General information
- Name: Ballet Memphis
- Previous names: Memphis Concert Ballet
- Year founded: 1986; 40 years ago
- Founder: Dorothy Gunther Pugh
- Principal venue: Orpheum Theatre
- Website: balletmemphis.org

Senior staff
- Chief executive: Gretchen Wollert McLennon
- Administrator: Carol Miraglia
- Company manager: Courtney Sage

Artistic staff
- Artistic director: Steven McMahon
- Ballet master: Ben Delony
- Ballet mistress: Julie Marie Niekrasz

Other
- Orchestra: Memphis Symphony Orchestra
- Official school: Ballet Memphis School, Youth Ballet Memphis

= Ballet Memphis =

American ballet company in Memphis, Tennessee

Ballet Memphis is an American ballet company based in Memphis, Tennessee. It was founded as Memphis Concert Ballet in 1986 by Dorothy Gunther Pugh. Ballet Memphis regularly performs at their Midtown home, at Playhouse on the Square, Crosstown Theater and the Orpheum Theatre.

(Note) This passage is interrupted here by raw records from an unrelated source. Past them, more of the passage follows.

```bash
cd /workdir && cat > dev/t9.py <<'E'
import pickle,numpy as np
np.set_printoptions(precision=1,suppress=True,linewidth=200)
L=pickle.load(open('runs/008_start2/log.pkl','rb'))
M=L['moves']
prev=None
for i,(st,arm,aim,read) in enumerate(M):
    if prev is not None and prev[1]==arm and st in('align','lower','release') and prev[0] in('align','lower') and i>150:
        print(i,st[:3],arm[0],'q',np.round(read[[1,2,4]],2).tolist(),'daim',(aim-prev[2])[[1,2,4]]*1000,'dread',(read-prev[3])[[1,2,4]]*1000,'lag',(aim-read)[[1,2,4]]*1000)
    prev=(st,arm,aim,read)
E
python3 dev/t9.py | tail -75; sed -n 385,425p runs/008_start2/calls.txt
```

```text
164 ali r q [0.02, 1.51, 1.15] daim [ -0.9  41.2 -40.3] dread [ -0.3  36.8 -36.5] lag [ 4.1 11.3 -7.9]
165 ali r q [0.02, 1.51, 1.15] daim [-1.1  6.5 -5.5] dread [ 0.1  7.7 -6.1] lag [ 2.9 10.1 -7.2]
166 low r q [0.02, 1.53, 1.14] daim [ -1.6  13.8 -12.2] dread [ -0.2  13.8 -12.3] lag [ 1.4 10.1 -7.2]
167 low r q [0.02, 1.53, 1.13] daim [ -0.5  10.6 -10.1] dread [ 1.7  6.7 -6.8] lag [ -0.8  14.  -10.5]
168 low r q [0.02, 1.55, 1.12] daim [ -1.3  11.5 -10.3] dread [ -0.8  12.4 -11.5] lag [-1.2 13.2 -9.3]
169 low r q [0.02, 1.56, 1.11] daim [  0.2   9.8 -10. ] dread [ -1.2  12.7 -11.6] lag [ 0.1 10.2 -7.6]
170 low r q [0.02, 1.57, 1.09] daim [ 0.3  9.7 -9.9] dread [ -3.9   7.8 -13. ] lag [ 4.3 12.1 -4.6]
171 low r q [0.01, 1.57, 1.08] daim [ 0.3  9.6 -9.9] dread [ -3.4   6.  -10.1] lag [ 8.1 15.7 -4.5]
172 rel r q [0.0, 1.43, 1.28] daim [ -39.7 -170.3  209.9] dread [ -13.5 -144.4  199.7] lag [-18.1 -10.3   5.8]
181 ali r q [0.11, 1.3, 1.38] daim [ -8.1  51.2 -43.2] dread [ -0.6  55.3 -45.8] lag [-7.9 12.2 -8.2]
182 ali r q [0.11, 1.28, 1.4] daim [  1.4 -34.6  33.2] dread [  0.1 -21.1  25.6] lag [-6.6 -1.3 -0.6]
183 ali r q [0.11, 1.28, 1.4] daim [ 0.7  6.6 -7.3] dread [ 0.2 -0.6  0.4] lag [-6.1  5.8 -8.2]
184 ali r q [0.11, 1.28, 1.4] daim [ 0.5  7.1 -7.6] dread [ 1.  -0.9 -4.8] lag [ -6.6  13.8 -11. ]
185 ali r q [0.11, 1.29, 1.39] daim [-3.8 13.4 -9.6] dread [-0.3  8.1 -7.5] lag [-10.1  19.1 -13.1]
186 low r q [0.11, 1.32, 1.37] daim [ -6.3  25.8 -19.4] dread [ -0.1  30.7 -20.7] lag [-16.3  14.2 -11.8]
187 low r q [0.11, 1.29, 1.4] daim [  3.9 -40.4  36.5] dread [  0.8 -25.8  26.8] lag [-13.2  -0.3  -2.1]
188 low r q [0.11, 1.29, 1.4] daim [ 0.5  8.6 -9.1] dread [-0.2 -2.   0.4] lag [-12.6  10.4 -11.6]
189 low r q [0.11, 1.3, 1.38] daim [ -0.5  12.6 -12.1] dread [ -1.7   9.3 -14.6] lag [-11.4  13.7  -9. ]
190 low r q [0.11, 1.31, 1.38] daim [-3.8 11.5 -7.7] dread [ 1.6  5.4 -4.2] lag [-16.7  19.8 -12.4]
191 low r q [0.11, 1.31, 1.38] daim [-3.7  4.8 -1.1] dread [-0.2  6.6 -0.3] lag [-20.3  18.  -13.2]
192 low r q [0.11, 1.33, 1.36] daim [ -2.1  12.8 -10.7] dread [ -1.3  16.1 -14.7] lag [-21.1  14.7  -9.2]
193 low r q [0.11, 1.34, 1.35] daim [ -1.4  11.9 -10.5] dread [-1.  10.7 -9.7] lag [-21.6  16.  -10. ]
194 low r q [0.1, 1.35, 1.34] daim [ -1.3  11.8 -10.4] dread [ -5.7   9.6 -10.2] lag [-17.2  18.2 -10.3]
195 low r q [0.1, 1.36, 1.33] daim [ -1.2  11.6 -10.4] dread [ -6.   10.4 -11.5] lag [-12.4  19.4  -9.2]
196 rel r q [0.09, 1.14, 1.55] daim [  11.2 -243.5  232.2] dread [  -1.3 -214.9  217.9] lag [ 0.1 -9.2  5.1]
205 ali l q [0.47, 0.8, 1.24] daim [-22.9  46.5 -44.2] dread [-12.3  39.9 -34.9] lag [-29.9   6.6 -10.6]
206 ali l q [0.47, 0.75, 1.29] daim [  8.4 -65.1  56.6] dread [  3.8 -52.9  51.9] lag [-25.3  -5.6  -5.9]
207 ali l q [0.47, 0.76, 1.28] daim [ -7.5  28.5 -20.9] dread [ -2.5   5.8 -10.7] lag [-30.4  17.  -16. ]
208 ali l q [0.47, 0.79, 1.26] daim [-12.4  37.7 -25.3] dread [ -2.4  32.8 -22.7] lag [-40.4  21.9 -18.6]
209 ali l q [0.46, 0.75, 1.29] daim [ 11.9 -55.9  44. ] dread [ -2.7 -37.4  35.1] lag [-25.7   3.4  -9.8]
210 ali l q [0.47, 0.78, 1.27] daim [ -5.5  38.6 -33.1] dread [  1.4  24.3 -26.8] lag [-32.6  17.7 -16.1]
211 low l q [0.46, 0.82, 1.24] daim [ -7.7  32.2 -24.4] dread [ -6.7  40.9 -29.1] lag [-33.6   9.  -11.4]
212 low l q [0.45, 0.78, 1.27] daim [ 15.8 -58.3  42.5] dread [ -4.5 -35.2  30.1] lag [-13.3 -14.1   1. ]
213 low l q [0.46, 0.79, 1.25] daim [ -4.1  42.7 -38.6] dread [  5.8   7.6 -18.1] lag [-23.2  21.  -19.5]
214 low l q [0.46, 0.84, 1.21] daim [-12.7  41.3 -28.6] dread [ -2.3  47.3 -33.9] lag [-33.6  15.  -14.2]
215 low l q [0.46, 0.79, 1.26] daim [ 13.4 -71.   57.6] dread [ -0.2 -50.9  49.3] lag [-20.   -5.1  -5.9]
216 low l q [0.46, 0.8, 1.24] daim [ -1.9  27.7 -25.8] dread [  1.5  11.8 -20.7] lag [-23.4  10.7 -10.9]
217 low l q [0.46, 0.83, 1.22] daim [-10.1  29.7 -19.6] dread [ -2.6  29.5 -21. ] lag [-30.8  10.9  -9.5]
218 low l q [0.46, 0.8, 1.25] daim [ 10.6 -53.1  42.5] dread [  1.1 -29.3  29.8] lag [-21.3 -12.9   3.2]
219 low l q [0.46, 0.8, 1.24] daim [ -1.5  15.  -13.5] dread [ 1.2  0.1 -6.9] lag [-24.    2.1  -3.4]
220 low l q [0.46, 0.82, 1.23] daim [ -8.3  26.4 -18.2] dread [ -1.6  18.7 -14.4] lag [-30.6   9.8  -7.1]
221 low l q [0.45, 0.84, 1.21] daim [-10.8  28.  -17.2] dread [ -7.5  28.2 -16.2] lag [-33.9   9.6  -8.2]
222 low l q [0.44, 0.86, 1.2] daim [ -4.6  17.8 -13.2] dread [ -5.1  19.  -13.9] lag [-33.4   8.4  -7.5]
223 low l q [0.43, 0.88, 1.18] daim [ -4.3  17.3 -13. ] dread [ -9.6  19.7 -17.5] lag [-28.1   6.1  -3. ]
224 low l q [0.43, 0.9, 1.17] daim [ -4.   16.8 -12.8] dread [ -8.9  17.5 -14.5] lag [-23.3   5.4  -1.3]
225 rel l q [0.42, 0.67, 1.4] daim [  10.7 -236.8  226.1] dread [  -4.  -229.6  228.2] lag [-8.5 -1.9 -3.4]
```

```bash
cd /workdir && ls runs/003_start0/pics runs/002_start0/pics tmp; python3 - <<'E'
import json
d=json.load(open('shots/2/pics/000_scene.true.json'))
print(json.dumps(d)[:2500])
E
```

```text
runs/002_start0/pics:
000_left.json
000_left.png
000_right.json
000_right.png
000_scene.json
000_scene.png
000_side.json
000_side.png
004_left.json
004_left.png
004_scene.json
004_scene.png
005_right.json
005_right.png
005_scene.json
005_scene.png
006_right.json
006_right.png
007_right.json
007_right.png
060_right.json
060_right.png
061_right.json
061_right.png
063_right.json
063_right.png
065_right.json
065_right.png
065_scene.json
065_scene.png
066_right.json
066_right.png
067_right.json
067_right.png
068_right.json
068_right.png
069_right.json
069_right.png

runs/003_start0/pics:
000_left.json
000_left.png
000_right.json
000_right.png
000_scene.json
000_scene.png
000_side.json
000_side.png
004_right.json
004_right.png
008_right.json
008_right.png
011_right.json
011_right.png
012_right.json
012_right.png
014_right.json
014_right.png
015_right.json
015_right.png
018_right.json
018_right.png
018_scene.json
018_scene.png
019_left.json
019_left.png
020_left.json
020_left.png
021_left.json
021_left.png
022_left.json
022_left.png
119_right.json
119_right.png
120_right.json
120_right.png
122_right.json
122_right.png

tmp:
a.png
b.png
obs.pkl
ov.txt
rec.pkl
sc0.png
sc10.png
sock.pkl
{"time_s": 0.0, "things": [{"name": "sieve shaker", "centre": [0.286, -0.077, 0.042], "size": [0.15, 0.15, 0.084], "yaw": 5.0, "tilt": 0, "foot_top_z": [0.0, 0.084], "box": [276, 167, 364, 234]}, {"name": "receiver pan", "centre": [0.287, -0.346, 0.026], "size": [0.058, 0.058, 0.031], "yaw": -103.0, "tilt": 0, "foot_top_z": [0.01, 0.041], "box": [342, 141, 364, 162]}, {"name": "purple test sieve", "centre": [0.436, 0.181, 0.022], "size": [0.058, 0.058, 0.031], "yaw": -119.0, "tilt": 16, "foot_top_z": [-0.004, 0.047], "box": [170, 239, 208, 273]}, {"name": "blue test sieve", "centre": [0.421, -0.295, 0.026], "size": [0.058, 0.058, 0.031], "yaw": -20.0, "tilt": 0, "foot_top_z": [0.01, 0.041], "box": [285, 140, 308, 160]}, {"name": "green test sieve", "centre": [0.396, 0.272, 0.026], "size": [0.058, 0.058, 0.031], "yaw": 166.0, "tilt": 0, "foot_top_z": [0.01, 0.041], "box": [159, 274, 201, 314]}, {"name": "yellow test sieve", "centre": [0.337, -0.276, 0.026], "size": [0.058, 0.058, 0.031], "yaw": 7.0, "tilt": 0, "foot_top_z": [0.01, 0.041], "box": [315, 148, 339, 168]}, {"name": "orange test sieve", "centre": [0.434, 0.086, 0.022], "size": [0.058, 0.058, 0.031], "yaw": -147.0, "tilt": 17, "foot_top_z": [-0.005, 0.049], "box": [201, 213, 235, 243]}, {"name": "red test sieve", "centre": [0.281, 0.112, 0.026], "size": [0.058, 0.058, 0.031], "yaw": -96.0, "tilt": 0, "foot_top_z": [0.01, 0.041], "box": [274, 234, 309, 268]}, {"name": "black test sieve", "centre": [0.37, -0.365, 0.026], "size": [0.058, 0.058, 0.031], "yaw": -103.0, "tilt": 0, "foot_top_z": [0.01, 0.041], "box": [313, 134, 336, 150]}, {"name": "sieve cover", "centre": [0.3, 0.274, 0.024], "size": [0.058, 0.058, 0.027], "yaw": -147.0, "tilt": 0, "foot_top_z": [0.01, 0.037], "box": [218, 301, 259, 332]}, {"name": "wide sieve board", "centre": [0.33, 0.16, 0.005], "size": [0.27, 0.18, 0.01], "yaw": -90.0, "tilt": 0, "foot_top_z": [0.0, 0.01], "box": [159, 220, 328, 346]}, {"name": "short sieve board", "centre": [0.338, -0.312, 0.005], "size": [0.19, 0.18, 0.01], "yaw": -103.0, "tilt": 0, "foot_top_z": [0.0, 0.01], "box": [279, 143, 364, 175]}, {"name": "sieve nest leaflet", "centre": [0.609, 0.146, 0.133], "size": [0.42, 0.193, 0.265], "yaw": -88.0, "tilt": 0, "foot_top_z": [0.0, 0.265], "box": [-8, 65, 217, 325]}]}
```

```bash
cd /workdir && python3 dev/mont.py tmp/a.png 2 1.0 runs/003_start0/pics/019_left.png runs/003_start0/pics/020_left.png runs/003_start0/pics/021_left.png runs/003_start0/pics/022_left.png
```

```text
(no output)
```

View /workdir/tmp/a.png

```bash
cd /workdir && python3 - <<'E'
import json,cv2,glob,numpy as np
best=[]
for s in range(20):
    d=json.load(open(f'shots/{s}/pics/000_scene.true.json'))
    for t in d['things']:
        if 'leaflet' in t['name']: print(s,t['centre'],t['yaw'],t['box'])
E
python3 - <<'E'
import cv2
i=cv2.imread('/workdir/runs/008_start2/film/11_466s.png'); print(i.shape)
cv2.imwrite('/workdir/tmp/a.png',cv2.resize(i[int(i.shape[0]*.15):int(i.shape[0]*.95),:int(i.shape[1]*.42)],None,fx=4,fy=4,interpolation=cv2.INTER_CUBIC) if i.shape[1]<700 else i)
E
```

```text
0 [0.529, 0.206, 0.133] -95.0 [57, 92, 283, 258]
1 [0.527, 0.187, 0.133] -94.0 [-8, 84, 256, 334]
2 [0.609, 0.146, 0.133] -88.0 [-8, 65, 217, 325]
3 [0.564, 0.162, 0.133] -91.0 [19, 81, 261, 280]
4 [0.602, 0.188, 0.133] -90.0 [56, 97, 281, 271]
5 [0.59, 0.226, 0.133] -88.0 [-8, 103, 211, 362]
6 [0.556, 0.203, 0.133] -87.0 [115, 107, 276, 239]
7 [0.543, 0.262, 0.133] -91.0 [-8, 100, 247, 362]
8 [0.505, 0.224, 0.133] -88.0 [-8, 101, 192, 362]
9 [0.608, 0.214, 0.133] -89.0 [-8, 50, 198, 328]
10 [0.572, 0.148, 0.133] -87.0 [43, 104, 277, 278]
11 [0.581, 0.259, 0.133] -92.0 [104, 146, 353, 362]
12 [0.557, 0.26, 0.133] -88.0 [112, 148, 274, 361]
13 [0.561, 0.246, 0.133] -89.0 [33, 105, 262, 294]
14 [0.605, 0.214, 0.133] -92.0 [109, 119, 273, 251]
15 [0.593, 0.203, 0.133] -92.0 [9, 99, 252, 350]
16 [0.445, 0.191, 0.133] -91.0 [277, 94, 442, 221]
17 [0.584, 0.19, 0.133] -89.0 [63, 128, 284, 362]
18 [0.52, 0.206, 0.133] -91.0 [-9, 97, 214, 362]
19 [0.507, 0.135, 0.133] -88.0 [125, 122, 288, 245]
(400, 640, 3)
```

Ballet Memphis presents classical and mixed-repertory contemporary choreography.

== History ==
Ballet Memphis was founded in 1975 as Memphis Youth Concert Ballet. In 1986, it was renamed Memphis Concert Ballet when it was refocused as a professional troupe under Dorothy Gunther Pugh. In July 1996, the company was renamed Ballet Memphis.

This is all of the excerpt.